Se você ainda está agarrado à caderneta de poupança e fora do Tesouro Direto, confira esse guia com tudo o que você precisa saber. Se você já está dentro e quer saber como declarar seus títulos no Imposto de Renda, te contamos aqui.
No primeiro bimestre já são 110 mil novos entrantes, contra apenas 15.657 em igual período do ano passado. Para dar outro parâmetro, ao longo de todo o segundo semestre de 2018 foram 167 mil, período que já captou um movimento dos grandes bancos e corretoras de zeragem das taxas cobradas para utilização do sistema. No primeiro semestre do ano passado, a número tinha sido de 53,6 mil.

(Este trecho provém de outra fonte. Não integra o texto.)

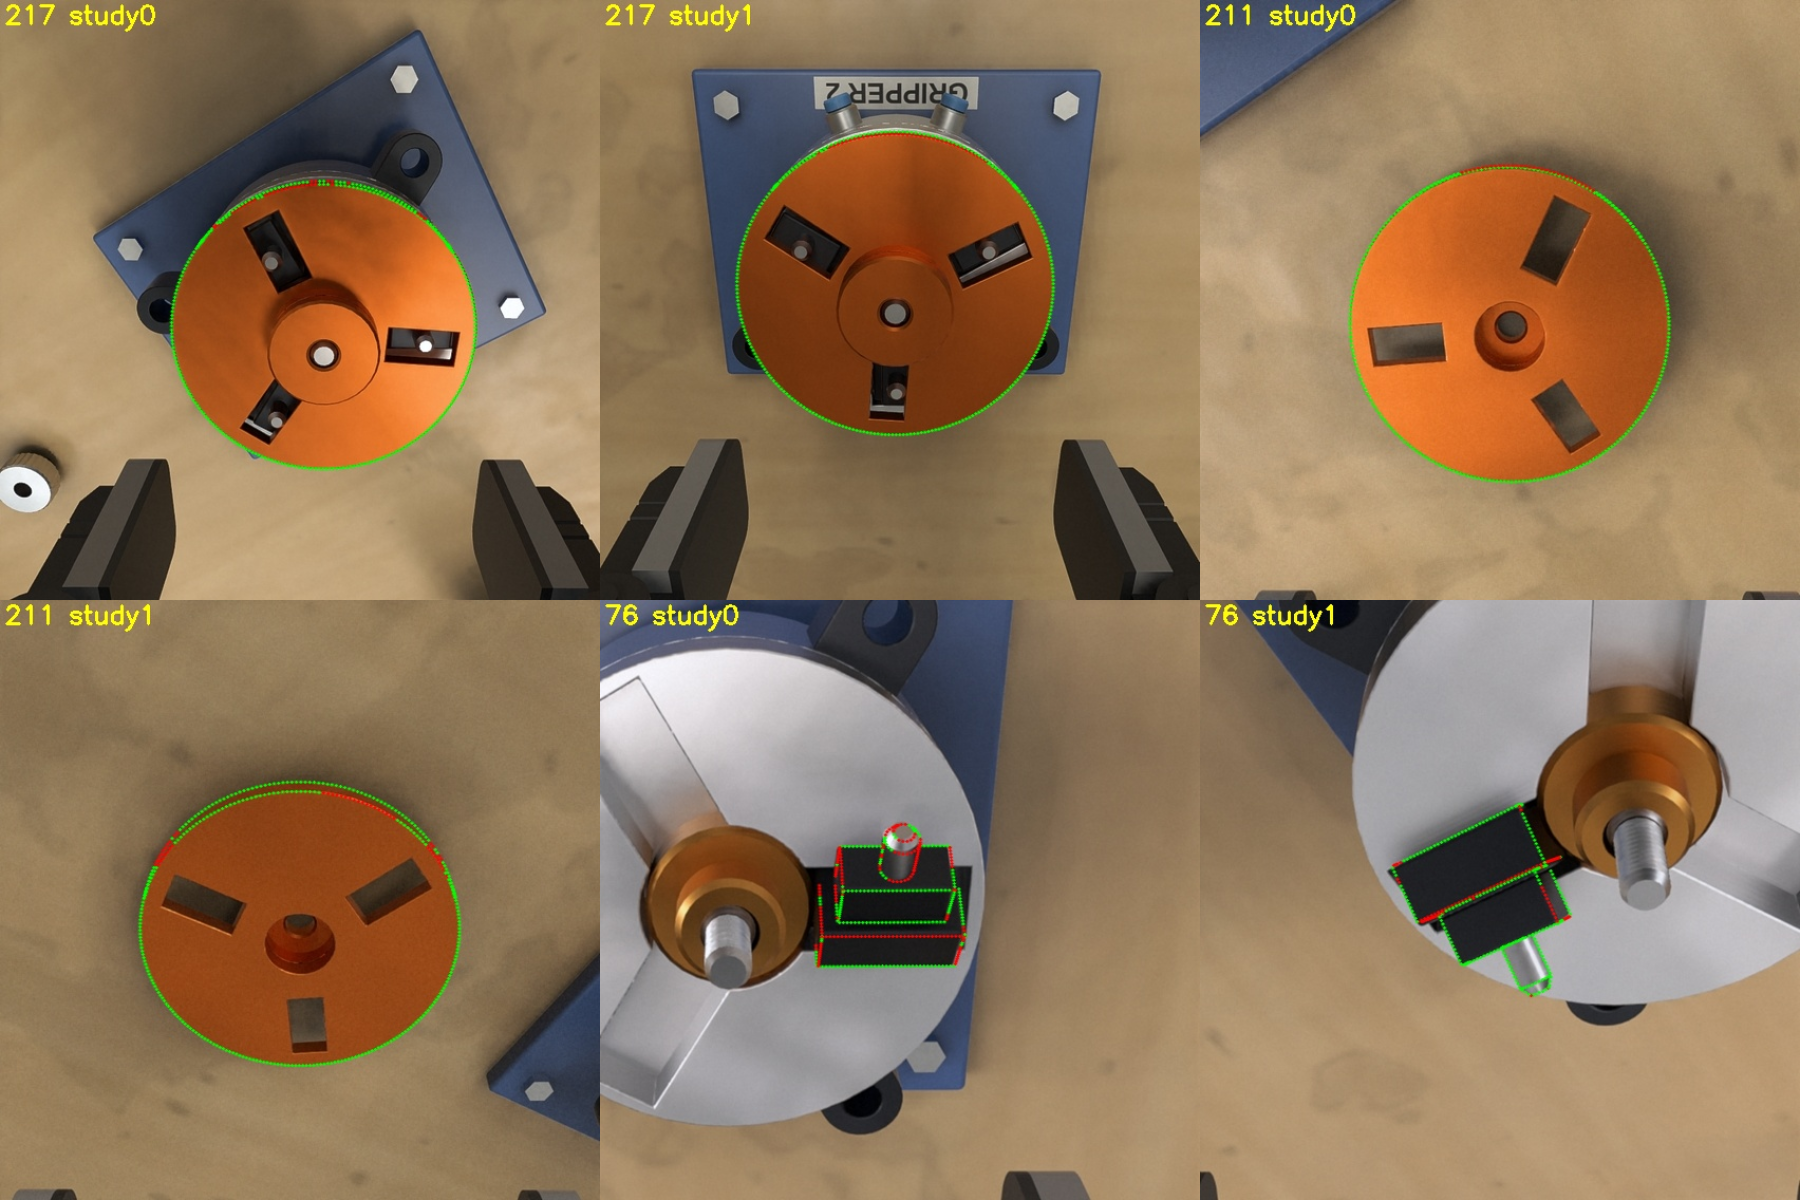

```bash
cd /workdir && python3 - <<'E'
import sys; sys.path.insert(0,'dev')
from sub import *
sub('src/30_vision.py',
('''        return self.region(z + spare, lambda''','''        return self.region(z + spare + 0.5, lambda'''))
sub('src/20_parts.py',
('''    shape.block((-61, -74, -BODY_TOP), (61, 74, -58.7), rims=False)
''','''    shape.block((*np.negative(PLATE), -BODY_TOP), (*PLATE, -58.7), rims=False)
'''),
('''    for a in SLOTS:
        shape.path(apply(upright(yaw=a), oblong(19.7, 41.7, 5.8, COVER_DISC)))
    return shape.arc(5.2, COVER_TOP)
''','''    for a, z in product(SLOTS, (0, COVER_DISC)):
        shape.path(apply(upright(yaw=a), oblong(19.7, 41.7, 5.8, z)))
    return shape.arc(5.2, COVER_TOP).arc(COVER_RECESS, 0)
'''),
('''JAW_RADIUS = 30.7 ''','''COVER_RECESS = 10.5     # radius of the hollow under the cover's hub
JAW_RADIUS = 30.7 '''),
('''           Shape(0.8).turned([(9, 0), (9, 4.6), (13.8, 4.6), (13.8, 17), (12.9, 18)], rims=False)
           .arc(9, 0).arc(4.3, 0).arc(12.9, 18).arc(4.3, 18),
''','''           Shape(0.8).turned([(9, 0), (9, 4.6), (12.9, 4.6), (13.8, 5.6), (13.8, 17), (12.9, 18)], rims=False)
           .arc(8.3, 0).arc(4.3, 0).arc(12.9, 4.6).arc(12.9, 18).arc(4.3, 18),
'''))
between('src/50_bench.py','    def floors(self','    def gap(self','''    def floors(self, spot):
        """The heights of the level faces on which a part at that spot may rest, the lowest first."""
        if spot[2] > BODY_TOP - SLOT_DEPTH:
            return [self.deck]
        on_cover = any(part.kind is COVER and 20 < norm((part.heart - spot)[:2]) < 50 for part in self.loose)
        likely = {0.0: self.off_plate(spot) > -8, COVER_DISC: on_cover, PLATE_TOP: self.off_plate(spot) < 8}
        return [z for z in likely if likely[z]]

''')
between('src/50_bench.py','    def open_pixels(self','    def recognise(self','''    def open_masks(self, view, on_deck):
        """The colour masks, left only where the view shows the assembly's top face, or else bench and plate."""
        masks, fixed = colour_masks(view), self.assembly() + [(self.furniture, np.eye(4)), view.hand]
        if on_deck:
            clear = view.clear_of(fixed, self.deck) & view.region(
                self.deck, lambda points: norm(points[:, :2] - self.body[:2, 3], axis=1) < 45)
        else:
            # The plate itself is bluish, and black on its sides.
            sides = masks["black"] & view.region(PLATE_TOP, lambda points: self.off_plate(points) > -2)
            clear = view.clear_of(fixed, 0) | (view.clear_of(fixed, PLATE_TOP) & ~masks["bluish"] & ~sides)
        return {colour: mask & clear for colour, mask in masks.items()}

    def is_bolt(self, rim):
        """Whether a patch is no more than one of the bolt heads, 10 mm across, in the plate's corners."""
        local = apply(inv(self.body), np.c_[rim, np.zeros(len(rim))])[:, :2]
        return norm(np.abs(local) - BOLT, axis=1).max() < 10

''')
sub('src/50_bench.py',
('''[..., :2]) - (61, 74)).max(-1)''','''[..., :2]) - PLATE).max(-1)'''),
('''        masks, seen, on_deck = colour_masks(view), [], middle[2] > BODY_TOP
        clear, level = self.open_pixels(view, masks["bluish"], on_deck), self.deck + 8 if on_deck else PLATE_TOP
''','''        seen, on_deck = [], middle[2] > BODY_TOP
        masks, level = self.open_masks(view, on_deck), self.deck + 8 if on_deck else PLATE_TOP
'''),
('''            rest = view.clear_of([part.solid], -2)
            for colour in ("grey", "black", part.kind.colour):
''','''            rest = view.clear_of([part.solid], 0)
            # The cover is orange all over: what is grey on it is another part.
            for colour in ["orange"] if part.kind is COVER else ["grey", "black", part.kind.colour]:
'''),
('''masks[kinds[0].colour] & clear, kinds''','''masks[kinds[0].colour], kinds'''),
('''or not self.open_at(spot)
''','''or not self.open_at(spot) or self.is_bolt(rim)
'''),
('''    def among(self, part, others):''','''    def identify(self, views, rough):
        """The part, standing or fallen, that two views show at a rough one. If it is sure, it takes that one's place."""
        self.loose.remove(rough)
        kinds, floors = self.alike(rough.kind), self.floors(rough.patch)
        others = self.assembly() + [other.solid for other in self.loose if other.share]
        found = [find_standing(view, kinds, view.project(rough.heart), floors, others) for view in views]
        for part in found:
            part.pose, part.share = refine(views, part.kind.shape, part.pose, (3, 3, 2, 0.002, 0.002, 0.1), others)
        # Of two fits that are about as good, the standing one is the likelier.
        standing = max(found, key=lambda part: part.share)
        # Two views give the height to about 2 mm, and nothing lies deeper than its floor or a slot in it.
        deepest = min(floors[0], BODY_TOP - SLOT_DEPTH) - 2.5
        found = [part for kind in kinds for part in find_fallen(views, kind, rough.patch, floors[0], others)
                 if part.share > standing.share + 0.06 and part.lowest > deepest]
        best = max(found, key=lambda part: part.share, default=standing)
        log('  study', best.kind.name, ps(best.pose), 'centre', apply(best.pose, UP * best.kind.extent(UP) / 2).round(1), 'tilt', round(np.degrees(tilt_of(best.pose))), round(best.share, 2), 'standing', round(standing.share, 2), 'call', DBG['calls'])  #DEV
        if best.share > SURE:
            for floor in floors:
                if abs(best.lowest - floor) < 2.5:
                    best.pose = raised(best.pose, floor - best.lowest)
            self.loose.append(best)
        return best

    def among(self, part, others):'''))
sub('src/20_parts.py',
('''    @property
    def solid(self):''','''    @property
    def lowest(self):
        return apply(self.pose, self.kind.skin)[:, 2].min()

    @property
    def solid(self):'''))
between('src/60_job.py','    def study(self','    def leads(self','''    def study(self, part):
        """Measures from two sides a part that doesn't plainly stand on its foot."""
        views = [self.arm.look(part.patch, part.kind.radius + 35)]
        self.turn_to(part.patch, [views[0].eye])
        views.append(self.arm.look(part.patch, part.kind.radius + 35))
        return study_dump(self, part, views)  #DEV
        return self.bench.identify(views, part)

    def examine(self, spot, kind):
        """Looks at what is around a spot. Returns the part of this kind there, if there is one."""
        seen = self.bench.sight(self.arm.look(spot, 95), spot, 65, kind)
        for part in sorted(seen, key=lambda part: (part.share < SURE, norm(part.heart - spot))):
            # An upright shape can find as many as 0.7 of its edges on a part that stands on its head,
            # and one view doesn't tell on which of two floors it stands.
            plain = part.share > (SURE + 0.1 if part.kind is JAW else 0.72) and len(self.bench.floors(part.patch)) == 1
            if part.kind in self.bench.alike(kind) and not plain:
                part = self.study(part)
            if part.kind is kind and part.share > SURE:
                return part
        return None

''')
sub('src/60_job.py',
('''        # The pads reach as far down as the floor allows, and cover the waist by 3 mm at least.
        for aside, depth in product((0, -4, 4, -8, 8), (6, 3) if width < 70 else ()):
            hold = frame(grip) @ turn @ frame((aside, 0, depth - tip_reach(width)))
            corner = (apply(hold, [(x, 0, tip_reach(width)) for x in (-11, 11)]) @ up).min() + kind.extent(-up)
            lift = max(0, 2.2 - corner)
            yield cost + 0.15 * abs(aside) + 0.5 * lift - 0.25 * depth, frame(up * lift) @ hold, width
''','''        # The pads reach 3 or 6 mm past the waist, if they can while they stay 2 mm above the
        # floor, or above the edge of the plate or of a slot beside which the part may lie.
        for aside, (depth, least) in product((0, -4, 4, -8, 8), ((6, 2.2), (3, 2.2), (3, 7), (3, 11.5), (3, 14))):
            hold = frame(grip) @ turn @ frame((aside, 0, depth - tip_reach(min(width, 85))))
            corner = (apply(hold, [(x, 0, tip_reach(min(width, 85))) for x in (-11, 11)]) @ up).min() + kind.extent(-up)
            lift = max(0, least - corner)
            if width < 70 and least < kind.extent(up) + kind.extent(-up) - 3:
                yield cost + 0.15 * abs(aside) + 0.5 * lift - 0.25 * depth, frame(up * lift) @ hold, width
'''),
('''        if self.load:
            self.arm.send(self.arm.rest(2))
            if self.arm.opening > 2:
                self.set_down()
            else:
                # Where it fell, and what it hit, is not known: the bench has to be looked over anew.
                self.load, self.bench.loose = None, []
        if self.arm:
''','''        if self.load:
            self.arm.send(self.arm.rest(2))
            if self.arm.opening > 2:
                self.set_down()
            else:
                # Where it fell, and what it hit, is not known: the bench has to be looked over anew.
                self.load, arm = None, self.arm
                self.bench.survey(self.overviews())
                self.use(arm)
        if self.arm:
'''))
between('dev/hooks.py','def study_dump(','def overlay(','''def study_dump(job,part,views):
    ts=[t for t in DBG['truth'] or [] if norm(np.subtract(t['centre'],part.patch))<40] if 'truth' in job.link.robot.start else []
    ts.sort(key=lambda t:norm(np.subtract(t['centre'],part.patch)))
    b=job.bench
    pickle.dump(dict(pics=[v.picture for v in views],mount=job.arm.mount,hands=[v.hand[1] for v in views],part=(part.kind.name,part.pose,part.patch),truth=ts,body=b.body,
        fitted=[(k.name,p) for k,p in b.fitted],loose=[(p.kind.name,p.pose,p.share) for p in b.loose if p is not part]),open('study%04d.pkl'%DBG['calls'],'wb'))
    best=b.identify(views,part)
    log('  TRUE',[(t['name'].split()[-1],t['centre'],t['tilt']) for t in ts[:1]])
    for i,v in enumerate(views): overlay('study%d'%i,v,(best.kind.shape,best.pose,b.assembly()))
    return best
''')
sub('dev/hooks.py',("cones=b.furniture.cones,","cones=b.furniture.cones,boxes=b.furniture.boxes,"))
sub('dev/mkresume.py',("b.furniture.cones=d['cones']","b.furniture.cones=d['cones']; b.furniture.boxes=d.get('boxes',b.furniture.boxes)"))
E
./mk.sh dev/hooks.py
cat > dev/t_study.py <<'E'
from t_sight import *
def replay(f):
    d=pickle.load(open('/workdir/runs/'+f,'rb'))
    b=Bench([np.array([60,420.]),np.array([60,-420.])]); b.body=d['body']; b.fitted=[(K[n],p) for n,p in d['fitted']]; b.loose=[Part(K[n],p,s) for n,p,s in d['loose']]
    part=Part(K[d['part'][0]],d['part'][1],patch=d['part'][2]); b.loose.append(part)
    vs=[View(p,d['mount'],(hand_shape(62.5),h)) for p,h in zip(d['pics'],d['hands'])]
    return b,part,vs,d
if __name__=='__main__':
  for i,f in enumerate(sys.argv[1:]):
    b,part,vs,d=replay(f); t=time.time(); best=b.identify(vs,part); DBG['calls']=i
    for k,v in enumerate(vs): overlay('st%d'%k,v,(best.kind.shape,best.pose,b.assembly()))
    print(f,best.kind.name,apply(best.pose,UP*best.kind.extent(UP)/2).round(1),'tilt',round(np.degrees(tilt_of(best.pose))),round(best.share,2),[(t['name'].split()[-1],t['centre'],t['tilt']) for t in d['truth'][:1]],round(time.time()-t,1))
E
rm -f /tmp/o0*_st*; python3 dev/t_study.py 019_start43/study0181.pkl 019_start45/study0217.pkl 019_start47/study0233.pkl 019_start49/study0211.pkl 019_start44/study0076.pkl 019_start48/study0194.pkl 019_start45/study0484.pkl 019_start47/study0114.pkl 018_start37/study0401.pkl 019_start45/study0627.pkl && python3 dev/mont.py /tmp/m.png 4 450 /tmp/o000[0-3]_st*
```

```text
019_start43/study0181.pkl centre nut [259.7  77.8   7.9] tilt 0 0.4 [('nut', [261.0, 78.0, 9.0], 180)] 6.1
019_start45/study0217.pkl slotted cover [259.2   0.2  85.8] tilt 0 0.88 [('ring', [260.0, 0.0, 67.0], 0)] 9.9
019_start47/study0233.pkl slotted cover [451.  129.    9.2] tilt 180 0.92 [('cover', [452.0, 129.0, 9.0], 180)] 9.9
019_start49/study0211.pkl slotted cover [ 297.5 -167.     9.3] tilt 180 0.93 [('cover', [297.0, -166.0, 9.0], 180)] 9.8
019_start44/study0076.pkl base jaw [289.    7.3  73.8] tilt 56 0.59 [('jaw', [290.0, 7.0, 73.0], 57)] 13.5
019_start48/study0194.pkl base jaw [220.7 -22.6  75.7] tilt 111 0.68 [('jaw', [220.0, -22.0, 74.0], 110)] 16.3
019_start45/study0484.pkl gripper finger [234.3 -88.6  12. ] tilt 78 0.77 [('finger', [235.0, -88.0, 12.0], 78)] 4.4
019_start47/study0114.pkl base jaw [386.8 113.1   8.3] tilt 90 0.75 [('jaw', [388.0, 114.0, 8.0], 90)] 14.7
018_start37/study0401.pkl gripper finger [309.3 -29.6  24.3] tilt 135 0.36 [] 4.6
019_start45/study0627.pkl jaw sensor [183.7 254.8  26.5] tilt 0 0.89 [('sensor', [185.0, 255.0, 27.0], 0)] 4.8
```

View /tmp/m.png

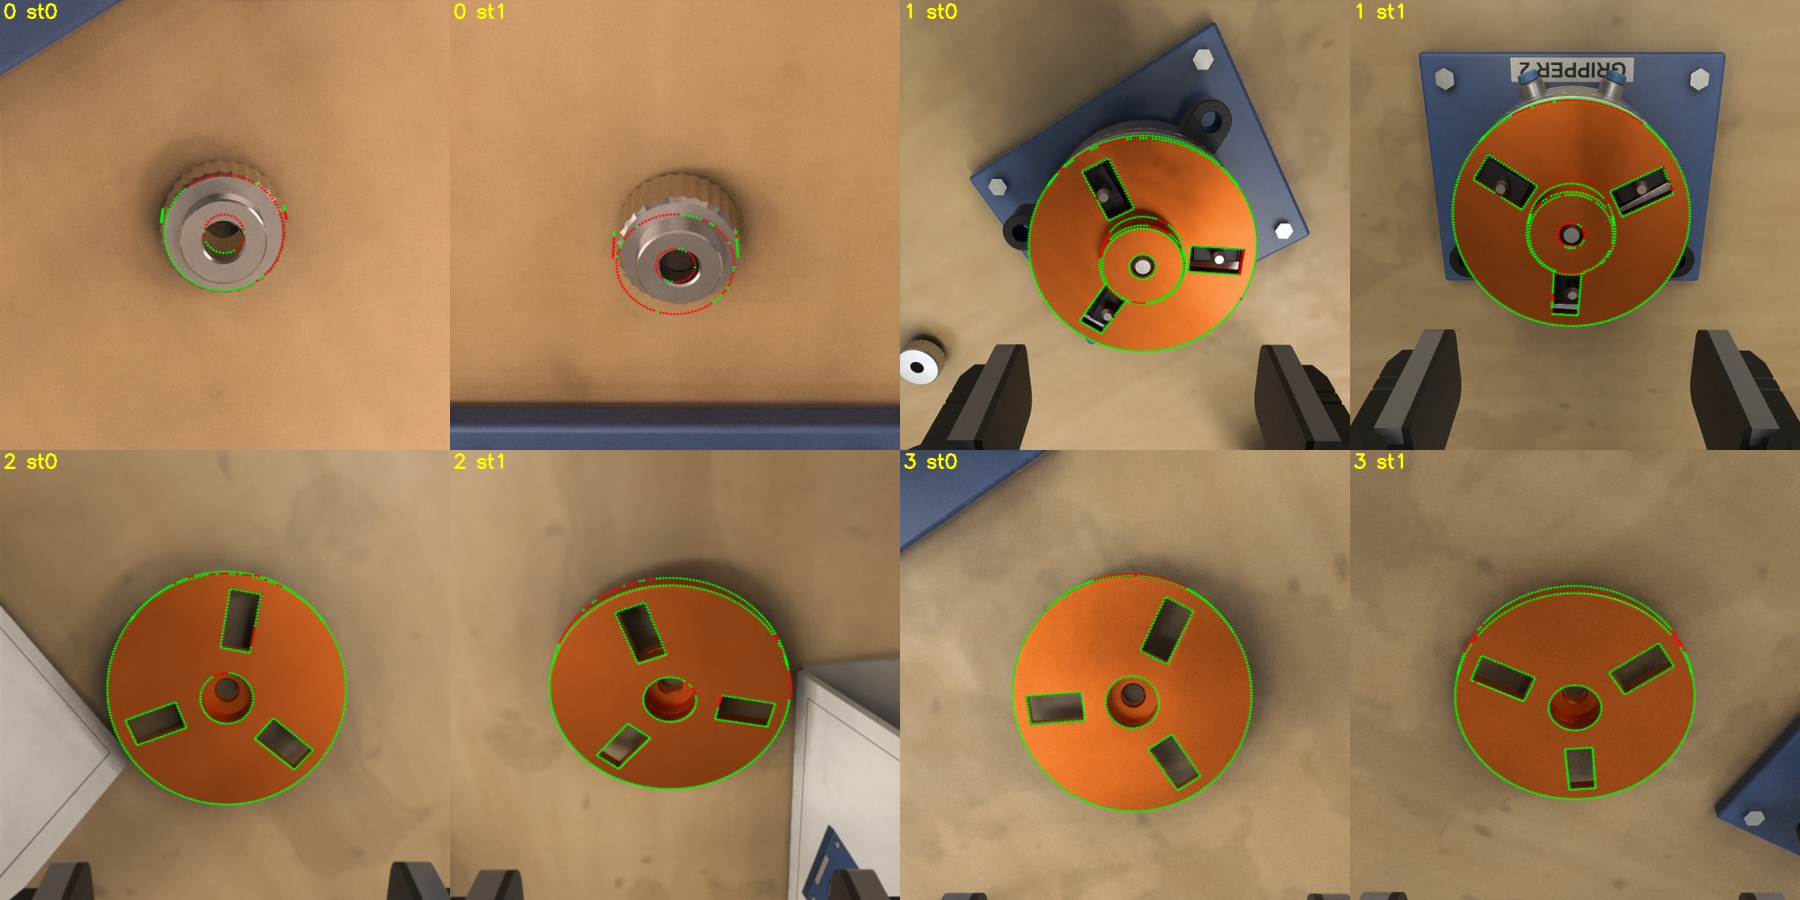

Em janeiro, parte do salto foi atribuído à decisão da B3 de promover uma redução da taxa de custódia no fim de dezembro, de 0,30% para 0,25% ao ano, movimento que parece continuar rendendo frutos. Como já dissemos outras vezes, incentivos importam.
No total, o programa fechou o segundo mês do ano com 3,590 milhões de investidores cadastrados, o que representa aumento de 80,9% nos últimos 12 meses. Já o número de 896 mil investidores ativos, representa um salto de 54% em 12 meses.
Ao longo mês foram realizadas 422.626 operações de venda de títulos a investidores. Segundo o Tesouro, a utilização do programa por pequenos investidores pode ser observada pelo número de vendas até R$ 5 mil, que correspondeu a 85,1% das vendas ocorridas no mês. O valor médio por operação foi de R$ 5.452,24.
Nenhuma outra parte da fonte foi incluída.